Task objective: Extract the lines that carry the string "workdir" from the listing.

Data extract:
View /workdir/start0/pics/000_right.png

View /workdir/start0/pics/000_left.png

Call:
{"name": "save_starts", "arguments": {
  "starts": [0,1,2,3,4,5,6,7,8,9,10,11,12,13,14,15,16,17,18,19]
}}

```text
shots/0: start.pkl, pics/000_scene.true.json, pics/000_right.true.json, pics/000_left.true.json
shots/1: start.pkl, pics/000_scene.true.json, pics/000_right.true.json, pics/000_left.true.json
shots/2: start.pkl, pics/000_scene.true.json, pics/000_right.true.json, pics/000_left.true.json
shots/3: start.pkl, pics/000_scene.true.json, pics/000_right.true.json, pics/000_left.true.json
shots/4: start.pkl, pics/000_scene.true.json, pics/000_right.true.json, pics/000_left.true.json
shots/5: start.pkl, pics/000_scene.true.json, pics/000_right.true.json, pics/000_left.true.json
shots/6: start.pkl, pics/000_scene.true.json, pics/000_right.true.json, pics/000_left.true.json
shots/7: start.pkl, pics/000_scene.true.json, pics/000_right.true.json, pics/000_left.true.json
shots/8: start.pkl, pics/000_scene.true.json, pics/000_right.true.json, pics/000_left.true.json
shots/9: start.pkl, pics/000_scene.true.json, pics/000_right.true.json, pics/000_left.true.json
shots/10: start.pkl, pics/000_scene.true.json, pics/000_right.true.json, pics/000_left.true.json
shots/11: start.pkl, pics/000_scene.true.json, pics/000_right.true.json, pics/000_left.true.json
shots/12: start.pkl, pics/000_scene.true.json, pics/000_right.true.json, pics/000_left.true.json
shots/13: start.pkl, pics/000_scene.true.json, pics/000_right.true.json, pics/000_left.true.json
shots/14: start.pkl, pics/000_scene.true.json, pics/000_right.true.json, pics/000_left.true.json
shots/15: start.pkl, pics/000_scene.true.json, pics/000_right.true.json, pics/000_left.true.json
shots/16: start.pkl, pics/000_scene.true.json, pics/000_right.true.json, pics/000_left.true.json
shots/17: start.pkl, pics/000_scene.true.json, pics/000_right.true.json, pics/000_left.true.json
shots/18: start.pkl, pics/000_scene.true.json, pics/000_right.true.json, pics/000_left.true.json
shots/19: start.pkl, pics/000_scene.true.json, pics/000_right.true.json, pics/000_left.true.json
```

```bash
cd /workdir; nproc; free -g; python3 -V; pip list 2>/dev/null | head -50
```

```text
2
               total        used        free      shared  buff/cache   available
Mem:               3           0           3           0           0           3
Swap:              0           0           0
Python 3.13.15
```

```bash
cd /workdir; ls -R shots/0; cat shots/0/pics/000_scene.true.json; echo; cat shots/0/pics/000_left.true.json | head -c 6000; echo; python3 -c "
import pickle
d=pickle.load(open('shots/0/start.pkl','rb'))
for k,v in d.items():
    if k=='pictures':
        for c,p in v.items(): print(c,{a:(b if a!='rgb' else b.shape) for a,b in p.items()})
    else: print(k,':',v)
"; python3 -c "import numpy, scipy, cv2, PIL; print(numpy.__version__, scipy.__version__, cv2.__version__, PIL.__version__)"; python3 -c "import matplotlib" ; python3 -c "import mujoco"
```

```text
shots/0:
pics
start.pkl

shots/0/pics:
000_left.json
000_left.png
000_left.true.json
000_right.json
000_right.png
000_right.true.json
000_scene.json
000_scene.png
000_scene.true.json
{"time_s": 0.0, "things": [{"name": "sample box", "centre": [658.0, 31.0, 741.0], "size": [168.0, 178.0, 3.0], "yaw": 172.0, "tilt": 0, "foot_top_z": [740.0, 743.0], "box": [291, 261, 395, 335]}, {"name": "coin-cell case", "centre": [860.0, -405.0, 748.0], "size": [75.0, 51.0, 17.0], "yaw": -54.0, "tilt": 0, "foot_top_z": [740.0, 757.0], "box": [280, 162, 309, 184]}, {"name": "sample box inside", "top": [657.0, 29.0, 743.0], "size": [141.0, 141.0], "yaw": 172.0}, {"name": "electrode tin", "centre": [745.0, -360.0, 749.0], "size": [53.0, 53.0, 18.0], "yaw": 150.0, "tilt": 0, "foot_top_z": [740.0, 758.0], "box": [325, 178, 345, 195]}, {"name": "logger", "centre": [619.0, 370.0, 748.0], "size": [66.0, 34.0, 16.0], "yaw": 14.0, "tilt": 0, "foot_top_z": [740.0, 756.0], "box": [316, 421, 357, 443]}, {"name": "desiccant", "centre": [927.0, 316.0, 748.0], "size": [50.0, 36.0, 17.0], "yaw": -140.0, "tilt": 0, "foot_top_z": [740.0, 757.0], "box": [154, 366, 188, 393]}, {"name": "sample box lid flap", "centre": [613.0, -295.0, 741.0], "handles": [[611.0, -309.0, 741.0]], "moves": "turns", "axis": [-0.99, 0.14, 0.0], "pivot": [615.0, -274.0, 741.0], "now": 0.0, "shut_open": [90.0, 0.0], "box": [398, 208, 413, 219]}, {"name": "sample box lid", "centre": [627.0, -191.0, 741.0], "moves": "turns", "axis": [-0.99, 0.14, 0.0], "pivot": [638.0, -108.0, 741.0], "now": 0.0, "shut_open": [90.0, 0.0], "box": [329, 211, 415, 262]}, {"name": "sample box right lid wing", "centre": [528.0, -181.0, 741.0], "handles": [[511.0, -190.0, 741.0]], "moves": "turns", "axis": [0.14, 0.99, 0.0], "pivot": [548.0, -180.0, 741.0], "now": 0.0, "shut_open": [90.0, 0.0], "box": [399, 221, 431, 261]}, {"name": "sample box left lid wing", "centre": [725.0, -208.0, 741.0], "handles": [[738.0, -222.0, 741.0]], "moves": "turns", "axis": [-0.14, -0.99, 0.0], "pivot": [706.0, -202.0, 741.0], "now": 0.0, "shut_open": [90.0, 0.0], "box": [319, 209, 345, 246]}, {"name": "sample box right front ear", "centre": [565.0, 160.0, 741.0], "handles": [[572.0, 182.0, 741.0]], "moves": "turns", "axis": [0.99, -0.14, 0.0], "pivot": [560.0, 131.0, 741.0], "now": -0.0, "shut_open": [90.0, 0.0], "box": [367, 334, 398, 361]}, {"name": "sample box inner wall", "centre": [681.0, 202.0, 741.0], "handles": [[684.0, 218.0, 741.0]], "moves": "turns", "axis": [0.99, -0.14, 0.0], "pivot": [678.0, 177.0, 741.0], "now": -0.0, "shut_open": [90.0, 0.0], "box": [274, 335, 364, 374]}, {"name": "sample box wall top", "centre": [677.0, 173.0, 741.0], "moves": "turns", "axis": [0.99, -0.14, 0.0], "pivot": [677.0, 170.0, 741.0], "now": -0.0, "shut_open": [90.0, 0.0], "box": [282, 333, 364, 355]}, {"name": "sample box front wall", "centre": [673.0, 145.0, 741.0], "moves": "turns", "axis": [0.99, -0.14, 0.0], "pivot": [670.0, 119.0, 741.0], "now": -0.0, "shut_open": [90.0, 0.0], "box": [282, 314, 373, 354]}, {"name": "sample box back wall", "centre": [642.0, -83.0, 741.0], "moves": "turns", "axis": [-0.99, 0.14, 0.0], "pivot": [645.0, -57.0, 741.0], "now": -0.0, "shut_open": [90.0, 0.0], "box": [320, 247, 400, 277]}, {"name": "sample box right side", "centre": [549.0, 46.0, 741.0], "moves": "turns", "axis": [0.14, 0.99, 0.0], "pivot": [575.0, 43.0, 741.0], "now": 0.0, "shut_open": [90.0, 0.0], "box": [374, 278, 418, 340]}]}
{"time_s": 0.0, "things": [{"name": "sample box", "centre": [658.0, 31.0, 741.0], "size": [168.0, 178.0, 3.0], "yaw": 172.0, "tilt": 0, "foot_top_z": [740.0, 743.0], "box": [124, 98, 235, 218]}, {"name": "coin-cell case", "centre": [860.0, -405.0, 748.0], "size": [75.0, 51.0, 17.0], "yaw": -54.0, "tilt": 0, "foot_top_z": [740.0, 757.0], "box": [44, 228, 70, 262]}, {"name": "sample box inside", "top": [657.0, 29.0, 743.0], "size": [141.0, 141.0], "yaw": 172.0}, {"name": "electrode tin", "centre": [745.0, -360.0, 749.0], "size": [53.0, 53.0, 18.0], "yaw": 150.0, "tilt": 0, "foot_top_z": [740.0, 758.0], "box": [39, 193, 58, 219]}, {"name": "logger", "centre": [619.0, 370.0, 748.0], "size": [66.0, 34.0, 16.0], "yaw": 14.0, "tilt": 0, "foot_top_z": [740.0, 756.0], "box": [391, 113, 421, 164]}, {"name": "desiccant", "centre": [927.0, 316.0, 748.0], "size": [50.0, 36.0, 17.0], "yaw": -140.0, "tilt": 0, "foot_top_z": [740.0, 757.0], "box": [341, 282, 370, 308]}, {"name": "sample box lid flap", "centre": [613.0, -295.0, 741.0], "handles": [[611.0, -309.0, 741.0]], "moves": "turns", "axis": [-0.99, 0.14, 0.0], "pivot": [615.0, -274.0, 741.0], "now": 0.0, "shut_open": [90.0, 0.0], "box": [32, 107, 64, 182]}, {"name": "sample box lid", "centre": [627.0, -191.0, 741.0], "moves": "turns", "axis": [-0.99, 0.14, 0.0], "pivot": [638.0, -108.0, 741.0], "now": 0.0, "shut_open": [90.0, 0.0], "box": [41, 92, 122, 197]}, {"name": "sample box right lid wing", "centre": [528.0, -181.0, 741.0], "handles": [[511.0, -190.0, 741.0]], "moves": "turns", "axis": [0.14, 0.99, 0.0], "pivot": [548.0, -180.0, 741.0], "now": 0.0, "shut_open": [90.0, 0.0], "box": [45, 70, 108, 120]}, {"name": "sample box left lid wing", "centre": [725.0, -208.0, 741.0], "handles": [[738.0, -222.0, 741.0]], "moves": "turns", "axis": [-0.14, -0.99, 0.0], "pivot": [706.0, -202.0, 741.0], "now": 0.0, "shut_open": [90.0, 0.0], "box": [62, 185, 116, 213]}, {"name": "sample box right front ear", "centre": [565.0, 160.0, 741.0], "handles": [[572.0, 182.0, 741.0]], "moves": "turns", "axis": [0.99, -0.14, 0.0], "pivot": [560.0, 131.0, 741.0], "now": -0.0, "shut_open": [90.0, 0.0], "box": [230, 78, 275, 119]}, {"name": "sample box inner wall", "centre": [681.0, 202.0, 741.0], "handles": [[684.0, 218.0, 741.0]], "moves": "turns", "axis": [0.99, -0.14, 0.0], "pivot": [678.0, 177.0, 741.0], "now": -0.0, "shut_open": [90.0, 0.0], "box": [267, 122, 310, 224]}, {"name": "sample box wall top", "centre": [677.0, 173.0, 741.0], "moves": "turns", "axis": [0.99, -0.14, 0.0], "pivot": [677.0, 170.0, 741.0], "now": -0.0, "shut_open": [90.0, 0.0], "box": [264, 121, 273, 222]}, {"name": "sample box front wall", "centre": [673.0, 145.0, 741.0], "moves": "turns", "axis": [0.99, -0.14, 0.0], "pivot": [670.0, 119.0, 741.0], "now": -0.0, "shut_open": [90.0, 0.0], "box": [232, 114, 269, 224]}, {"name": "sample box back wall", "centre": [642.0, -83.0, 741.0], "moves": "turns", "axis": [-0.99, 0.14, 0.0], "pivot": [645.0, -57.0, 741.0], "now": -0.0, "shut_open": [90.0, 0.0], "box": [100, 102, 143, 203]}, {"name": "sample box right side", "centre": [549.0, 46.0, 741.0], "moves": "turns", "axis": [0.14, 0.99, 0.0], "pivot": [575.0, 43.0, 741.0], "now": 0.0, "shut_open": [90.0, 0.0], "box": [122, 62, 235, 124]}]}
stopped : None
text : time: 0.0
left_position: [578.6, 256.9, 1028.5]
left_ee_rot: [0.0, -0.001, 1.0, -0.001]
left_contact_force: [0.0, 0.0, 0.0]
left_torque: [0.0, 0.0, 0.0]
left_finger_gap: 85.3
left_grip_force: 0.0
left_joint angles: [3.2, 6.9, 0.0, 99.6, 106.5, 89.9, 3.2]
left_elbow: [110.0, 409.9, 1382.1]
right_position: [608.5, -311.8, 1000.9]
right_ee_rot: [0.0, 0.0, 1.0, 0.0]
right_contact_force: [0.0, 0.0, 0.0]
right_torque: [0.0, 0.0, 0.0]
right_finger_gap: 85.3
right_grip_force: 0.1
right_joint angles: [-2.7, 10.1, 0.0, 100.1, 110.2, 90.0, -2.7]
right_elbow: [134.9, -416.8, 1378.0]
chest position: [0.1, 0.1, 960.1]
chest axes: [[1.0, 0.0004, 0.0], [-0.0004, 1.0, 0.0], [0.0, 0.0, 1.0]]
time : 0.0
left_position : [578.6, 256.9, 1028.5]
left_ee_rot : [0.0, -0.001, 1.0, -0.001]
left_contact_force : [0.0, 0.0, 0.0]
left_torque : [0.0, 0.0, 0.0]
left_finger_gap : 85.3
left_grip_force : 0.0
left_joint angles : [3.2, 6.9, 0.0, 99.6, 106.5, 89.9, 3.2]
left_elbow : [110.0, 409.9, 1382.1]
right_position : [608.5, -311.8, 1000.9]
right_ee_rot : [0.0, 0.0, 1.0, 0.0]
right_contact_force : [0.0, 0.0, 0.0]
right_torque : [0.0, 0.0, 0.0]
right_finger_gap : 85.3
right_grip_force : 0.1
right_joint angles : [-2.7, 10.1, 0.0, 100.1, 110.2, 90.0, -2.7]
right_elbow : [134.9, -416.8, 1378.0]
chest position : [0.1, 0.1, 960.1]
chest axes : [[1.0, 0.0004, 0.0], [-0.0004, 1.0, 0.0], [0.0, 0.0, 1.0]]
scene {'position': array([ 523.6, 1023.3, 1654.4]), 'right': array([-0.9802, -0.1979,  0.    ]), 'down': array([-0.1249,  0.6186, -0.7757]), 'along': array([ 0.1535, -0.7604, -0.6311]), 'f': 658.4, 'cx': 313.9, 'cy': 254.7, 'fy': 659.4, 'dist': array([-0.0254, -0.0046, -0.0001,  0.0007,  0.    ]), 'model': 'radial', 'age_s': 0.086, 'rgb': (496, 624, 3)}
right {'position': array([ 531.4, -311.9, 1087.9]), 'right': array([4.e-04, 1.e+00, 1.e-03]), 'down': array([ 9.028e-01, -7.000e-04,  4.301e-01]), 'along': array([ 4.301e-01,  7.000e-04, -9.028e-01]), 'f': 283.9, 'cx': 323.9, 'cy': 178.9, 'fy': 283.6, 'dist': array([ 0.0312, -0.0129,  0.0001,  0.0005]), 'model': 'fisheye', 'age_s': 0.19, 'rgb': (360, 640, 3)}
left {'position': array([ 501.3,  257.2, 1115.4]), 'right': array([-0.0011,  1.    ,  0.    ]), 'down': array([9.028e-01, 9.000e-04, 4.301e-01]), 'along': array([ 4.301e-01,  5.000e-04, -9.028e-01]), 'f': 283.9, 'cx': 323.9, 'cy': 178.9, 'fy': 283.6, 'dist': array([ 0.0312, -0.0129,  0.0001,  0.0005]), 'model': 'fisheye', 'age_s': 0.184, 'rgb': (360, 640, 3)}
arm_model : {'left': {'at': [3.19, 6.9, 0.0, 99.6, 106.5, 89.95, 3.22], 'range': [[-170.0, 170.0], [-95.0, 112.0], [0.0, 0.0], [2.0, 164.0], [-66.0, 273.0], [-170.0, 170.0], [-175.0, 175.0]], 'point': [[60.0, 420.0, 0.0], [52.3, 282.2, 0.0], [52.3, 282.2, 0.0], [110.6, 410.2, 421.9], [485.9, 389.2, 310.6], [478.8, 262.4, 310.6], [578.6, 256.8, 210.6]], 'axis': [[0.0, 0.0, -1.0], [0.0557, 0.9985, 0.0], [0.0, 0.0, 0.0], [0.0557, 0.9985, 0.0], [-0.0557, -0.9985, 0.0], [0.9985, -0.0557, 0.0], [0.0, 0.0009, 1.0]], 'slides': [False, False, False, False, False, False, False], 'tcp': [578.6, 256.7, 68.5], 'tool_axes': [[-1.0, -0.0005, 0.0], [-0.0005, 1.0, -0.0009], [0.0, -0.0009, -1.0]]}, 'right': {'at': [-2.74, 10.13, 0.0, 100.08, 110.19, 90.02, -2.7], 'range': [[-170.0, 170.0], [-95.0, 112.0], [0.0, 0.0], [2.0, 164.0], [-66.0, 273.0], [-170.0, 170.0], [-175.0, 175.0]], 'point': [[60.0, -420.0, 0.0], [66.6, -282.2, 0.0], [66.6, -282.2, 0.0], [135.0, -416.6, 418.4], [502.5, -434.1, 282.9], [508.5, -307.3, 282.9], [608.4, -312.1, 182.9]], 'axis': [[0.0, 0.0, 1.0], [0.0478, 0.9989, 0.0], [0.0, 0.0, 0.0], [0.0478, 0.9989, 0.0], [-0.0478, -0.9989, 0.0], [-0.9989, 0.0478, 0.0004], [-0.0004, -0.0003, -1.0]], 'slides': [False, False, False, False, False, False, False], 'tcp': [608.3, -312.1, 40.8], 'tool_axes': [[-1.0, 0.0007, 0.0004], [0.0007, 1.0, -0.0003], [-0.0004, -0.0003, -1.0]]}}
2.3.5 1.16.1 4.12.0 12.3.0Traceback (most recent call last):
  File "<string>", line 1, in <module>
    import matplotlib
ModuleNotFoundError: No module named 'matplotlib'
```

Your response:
View /workdir/start0/pics/000_right.png
View /workdir/start0/pics/000_left.png
cd /workdir; nproc; free -g; python3 -V; pip list 2>/dev/null | head -50
cd /workdir; ls -R shots/0; cat shots/0/pics/000_scene.true.json; echo; cat shots/0/pics/000_left.true.json | head -c 6000; echo; python3 -c "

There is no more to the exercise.